Maybe the Orioles have just figured out how to better play a situation like the Davis negotiations. But Street and several other fans seemed content enough with the effort and the $150 million offer the club has made to accept whatever the outcome.

"I'm OK with that," Street said. "They made an honest attempt. I'm not upset with that at all. I think they are definitely trying to build this team."

Duquette said on Saturday that the seven-year offer the team made to Davis is now off the table, but it's apparently not over until it's over. Agent Scott Boras chimed in at about the same time, telling The Baltimore Sun in a telephone interview that he is still having discussions with the club.

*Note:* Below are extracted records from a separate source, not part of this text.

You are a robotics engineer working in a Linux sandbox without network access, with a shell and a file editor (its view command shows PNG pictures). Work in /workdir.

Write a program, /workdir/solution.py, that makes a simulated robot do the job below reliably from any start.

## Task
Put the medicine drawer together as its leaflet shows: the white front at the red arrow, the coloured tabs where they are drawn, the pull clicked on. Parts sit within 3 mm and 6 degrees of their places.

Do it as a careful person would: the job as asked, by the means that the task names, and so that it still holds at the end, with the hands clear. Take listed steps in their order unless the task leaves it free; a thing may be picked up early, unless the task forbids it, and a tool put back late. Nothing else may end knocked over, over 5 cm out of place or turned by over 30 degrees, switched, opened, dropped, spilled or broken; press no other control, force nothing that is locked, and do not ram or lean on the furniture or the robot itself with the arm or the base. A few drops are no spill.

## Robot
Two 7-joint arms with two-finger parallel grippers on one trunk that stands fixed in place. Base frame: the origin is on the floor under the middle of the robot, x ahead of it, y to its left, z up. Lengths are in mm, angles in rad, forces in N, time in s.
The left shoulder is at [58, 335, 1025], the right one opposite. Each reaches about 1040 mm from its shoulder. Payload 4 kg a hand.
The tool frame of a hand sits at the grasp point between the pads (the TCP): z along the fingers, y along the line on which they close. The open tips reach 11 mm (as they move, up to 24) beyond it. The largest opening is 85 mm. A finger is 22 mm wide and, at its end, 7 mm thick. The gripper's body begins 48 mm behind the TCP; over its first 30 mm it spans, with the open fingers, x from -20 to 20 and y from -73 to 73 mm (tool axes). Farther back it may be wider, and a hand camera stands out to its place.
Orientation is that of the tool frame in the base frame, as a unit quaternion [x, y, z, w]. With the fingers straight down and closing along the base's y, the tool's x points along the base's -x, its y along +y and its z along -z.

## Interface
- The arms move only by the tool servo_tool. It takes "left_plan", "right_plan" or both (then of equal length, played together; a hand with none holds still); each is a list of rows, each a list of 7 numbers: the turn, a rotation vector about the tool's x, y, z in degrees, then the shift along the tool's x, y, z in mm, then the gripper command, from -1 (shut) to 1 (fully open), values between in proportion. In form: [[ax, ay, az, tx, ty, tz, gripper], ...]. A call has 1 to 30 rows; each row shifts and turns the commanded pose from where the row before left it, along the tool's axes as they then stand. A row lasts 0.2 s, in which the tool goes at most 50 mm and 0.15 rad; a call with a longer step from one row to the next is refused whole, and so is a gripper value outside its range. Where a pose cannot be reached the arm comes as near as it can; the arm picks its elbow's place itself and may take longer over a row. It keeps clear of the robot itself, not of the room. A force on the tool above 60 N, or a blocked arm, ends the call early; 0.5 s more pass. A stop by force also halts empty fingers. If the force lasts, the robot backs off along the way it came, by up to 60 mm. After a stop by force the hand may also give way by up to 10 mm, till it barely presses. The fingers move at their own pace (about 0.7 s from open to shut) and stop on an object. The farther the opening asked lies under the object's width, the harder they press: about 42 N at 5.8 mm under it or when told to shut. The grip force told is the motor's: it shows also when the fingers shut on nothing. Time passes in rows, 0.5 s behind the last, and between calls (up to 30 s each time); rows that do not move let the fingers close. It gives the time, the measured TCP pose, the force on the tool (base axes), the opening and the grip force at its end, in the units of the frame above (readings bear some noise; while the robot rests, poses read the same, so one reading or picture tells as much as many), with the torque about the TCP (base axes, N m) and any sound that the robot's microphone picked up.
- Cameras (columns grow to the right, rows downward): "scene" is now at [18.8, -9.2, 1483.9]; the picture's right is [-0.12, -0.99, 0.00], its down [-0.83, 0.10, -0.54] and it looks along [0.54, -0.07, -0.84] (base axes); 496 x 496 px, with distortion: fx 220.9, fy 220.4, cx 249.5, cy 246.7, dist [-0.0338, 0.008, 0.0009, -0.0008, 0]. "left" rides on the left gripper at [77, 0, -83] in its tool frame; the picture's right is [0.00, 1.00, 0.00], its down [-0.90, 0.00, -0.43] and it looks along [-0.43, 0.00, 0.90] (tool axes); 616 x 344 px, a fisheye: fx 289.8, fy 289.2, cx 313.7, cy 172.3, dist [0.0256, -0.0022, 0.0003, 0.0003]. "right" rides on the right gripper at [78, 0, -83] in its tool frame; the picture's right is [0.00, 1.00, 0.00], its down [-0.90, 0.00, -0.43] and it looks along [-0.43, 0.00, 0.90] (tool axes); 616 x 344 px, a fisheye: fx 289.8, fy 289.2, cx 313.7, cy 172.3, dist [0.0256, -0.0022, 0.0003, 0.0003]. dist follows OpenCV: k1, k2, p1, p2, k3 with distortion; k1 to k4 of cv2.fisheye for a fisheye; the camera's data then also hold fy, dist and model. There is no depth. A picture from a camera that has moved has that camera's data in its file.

Meanwhile, the big FanFest crowd attended question-and-answer sessions with Orioles executives, coaches and players at an unusually early edition of the Orioles' winter carnival, which usually takes place on the last weekend of January.

Maybe that's a good thing and maybe they won't be as upbeat seven weeks from now. But the Orioles have been fairly active during the past few weeks and Duquette has made good on his promise to be more aggressive in November and December than he typically has been in the past.

It hasn't been all good, but it has been eventful.

"The offseason has had some ups and downs," said Ken Katz of Columbia. "Wieters coming back is excellent and O'Day coming back. Unfortunately, it sounds like Davis is going to go elsewhere and they signed Trumbo as a possible replacement for Davis. We obviously need more guys with better batting average and speed at the top of the lineup."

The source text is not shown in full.